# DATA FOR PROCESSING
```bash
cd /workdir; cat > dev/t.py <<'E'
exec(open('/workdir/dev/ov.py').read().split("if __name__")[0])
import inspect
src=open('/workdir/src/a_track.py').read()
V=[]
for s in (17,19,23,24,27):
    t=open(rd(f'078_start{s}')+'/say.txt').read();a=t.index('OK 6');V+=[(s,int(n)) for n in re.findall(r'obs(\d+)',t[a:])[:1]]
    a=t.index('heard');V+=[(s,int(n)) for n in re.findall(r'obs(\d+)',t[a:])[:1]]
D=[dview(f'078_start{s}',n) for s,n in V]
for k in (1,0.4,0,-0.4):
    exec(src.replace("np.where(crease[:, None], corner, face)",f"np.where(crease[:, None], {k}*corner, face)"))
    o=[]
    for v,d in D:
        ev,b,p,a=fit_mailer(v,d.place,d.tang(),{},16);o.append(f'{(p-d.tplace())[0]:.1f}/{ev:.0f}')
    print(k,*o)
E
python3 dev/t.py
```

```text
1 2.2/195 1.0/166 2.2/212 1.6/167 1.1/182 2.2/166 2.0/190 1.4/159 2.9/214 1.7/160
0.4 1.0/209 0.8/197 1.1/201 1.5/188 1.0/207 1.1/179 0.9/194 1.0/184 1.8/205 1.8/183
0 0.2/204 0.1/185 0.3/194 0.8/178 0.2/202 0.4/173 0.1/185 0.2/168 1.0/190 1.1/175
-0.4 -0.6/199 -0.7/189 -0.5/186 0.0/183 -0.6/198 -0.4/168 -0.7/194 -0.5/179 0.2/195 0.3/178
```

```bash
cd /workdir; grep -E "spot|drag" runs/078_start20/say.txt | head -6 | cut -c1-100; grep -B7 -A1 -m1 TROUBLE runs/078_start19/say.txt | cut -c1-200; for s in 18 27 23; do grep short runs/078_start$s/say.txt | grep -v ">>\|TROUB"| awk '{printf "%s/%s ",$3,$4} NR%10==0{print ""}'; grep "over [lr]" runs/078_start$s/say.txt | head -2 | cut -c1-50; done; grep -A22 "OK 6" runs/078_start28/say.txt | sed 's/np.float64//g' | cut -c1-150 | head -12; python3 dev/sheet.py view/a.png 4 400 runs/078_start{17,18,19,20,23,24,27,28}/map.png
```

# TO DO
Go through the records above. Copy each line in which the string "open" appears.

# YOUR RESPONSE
exec(open('/workdir/dev/ov.py').read().split("if __name__")[0])
src=open('/workdir/src/a_track.py').read()
    t=open(rd(f'078_start{s}')+'/say.txt').read();a=t.index('OK 6');V+=[(s,int(n)) for n in re.findall(r'obs(\d+)',t[a:])[:1]]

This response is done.